ローン負担が重すぎる?

フラット35利用者調査・住宅ローン利用者実態調査から
住宅ローンの現在地
住宅取得に際して、多くの人が利用するのが住宅ローンです。
実質賃金が上がらない中(column127)、家づくりを実現した世帯はどのように住宅ローンを利用しているでしょうか。
グラフ1はフラット35利用者の、*総返済負担率の推移です。
総返済負担率は住宅建築からマンション購入まで、すべての住宅種別で上昇中です。
もともと総返済率が高い土地付き注文住宅は、2015(H27)年からの9年間で4%上昇して2024(R06)は27.3%に達しました。
20%以下だった中古物件も、2024年には20%を超えました。
「住宅ローンの返済額は世帯年収2割以下」と言われたのは、もう昔のようです。

実際、一ヶ月あたりの住宅ローン返済金額はどのくらいでしょうか。
フラット35利用者の一ヶ月あたりの予定返済額は、分譲マンションと土地付き注文住宅で16万円を超えました(グラフ2)。
2015年にはどちらも12万円超だったので、30%程度アップしました。
返済負担率から推察すると世帯の月間可処分所得は50万円以上となり、世帯合算やペアローンが視野に入る金額です。
建売と注文住宅の返済額は10万円代から12万円代に、中古物件も8万円前後から9万円代に上昇しました。
中古物件の9万円代は賃貸の家賃に近く、高騰する住宅取得費を見ると、中古物件の比重はまだ高まりそうです。

コロナ禍の2020年半ばから、急上昇する長期金利と歩調を合わせて、フラット35貸出金利も上昇しました。
その結果住宅ローン利用者の間では、月々の返済にボーナス時の加算を加えたボーナス併用償還希望率が、2021年以降急減しました(グラフ3)。
2021年には22%を超えましたが一転、2024年には10%代まで減少しました。
金利上昇による月々の返済増額が、ボーナス併用償還希望の減少に影響したと考えられます。

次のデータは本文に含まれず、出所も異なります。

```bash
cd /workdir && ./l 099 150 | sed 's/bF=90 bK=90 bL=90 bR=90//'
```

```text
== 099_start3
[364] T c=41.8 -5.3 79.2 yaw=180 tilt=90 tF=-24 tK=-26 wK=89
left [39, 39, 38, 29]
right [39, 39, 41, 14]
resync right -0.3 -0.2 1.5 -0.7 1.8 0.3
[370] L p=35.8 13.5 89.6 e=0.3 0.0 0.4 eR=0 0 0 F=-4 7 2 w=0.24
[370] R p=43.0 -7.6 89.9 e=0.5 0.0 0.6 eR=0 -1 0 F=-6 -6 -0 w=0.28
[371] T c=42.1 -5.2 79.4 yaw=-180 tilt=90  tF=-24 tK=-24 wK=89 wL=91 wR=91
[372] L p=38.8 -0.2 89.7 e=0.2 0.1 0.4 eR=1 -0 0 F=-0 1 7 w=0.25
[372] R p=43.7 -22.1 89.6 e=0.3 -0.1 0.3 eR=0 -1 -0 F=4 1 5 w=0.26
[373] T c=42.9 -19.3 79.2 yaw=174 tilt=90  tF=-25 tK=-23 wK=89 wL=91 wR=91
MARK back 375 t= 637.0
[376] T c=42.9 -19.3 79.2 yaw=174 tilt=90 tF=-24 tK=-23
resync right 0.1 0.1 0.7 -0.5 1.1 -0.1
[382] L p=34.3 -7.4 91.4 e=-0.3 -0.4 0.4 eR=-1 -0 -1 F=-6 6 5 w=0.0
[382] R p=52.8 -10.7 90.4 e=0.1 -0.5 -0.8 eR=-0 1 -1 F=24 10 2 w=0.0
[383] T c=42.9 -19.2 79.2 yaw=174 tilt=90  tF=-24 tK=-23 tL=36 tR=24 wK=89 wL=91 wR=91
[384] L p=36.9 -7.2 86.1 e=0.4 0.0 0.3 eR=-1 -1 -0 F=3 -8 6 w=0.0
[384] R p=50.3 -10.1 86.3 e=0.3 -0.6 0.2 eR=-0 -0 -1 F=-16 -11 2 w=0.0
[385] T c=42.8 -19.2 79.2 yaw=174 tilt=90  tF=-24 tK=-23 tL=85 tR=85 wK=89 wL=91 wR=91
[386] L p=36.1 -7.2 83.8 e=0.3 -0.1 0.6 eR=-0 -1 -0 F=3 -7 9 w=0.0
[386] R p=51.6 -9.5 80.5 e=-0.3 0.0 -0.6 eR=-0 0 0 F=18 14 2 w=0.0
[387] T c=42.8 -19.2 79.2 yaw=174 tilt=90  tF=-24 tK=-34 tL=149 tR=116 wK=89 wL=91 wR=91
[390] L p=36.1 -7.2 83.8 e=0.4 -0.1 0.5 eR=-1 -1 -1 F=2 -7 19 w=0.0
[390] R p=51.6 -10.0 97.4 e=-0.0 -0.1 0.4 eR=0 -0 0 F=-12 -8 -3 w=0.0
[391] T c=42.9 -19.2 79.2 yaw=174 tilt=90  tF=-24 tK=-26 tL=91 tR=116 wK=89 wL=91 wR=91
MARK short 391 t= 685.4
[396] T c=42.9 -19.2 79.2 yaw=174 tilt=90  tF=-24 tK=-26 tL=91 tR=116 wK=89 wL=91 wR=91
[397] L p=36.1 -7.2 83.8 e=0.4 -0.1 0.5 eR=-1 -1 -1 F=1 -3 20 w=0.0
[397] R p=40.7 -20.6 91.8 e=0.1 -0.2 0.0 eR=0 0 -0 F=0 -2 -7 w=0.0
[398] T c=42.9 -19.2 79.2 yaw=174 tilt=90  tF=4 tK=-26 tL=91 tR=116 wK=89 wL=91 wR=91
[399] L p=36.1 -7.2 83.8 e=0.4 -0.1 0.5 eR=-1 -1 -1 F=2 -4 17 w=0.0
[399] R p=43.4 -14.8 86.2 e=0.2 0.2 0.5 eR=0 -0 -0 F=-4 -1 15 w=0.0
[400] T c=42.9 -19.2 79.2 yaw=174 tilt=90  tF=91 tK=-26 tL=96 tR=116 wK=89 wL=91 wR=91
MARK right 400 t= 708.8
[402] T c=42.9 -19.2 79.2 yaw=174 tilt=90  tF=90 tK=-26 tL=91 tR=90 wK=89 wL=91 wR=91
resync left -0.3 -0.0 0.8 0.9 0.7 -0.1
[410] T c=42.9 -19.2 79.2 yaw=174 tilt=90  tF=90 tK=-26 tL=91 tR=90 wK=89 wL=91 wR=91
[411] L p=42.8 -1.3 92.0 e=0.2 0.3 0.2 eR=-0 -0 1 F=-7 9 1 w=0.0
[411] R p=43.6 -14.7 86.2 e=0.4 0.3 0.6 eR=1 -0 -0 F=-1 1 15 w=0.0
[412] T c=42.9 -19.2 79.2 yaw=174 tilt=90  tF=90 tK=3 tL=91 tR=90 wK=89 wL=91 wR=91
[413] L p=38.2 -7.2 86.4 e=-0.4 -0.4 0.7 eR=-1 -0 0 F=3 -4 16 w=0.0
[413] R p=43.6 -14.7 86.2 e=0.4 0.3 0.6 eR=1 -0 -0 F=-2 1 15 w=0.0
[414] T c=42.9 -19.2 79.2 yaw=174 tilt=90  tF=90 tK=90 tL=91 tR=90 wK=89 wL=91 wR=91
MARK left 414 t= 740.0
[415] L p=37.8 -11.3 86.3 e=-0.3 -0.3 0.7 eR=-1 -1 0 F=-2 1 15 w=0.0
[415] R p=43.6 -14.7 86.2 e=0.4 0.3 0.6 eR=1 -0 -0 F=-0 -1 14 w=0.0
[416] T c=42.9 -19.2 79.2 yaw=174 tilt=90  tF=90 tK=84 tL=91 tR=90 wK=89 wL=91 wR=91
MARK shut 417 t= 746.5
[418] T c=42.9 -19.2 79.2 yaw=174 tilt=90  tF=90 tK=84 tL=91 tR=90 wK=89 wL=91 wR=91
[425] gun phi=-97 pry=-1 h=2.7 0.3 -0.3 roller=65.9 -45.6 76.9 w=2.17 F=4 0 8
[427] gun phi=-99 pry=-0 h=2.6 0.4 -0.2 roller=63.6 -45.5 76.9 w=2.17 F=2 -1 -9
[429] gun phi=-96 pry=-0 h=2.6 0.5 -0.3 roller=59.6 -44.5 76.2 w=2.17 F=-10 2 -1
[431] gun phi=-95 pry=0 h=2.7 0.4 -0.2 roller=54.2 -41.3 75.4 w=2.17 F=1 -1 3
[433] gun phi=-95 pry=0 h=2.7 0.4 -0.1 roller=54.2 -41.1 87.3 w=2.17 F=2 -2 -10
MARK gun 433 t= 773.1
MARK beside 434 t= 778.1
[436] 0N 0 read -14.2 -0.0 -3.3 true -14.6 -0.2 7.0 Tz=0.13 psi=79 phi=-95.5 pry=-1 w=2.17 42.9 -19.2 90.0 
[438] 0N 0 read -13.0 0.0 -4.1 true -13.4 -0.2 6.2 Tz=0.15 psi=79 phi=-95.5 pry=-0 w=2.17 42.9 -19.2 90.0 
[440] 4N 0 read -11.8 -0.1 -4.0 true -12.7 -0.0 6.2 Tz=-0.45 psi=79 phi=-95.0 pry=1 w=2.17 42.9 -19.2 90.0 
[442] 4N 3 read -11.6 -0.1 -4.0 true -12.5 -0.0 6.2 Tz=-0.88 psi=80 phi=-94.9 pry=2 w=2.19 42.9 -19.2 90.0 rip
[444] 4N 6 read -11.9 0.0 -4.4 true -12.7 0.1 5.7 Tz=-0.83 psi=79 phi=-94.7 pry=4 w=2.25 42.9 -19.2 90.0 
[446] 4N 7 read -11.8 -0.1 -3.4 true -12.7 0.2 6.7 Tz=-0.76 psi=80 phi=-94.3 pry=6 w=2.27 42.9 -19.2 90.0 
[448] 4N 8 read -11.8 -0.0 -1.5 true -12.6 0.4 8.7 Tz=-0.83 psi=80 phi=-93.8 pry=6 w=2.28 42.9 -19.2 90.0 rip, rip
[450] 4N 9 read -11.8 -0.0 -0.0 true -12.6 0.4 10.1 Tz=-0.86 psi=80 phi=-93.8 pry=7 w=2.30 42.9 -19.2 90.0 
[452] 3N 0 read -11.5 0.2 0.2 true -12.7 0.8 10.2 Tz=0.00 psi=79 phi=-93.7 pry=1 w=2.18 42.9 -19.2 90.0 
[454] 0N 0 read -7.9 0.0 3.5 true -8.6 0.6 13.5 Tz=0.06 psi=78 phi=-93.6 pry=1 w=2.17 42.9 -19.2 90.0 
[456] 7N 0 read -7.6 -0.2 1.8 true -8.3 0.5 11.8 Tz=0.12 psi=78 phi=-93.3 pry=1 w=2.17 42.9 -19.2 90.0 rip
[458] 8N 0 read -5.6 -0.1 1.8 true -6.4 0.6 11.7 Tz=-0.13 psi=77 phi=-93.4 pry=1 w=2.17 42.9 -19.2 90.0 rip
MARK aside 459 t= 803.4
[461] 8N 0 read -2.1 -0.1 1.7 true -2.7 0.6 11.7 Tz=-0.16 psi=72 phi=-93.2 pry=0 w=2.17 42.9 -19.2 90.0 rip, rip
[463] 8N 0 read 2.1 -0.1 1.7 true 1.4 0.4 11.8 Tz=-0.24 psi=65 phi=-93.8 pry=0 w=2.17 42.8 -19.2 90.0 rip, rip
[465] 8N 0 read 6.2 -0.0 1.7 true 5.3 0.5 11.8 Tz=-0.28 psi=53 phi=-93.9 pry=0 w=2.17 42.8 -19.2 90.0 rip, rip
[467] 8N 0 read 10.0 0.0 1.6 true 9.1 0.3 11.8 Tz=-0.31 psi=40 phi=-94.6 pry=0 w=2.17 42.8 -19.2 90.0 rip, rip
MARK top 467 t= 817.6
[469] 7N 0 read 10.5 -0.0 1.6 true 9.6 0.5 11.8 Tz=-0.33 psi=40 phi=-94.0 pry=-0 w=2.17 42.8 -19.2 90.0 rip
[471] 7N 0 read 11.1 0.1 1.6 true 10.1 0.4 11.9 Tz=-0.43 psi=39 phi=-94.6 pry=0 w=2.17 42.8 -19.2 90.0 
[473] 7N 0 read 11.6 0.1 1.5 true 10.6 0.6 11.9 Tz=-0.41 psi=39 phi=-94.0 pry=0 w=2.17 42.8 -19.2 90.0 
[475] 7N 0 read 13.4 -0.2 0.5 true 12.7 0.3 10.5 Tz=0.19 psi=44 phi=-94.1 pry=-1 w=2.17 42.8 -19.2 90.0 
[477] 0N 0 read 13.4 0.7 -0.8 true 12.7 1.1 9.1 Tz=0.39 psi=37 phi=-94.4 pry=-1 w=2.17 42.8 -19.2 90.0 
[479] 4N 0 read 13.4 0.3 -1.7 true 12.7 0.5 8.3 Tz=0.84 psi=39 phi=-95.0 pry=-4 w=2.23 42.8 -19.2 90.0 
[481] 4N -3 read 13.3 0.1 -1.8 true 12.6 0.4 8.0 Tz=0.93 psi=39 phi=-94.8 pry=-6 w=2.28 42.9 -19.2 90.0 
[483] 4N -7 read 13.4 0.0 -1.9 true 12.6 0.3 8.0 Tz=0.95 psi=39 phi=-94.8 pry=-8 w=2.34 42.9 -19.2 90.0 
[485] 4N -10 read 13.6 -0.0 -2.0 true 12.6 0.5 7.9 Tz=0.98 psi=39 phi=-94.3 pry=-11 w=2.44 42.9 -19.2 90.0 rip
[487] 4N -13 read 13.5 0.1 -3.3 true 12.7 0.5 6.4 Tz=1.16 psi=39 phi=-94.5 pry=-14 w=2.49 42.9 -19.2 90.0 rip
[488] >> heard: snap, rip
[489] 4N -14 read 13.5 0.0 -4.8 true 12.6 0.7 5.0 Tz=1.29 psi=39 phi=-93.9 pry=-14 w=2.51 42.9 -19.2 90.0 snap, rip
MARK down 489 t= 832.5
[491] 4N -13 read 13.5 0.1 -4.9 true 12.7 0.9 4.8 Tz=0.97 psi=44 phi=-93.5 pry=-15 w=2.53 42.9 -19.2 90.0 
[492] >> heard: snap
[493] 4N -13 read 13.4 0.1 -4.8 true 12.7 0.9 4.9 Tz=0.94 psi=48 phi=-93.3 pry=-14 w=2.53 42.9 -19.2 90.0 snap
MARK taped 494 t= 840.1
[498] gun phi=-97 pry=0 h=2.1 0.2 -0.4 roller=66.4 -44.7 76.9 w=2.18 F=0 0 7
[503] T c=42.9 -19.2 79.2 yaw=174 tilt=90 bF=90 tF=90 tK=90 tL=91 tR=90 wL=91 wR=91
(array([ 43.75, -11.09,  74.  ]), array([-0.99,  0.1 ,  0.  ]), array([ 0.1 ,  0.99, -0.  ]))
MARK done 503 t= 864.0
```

フラット35を提供する住宅支援機構が、フラット35に限らず広く住宅ローン利用者を対象に、春と秋、年二回実施するのが「住宅ローン利用者実態調査」です。
直近半年間の住宅ローン利用者にインターネットでアンケートした調査です。
その調査結果で注目したのは、返済期間について。
年二回の調査ですが回を追うごとに、返済期間35年以上の長期ローン利用者が増加しています(グラフ4)。
2021年には長期ローン利用者は10%に満たない少数派でしたが、2024年10月には35年以上と40年以上を合わせた長期ローン利用者の割合が、25%を超えました。
住宅市場のメインストリームである一次取得世代は40代なので、40歳で35年ローンだと完済は75歳、49歳なら84歳になります。
「退職金で一括返済が前提」と思われますが、40年超の超長期ローンも増加中。

また、収入合算やペアローンの利用率も上昇中です(グラフ5)。
収入合算は世帯主と配偶者等の収入を合算して住宅ローンを締結する方法で、ペアローンは一つの物件で複数のローン契約(世帯主と配偶者等)を設定する方法です。
いずれも世帯主の単独ローンより予算規模を拡大できるので、借入額を希望金額に近づけることができます。
この実態調査からいま住宅ローンの借り入れは、住宅取得する世帯の生涯をかけた世帯総力戦に見えます。
金利が上昇すると、返済額が大幅に増額することはなくても返済期間が伸びたり、追加担保が必要になるなど、負担感が高まる事態も予想されます。
誰もが、生涯を賭けなくてもふさわしい家づくりを実現できる、そんな希望のある経済環境が望まれます。

ミックスローンも増加中
ところで、政策金利引き上げが現実的になってきました。
住宅ローンは固定型が長期金利に、変動型が短期金利に連動するため、住宅ローン利用者も政策金利の動向は無関心でいられません。
そんな先行き不透明な状況から、固定金利と変動金利を組み合わせてローン設定するミックスローン利用世帯も見られます。
住宅ローンを検討する方には、検討の余地がありそうです。
グラフ1.2.3:住宅支援機構「フラット35利用者調査」から作成
グラフ4.5.6:住宅支援機構「住宅ローン利用者実態調査」から作成
*総返済負担率:一ヶ月あたりの返済額を世帯収入で割った数字

このコラムは、注文住宅を計画する方の参考になることを目的に、アーキシップス京都の経験に基づいて書き下ろします。
トピックス、技術、経験の内容は、主観に基づくことをご了承ください。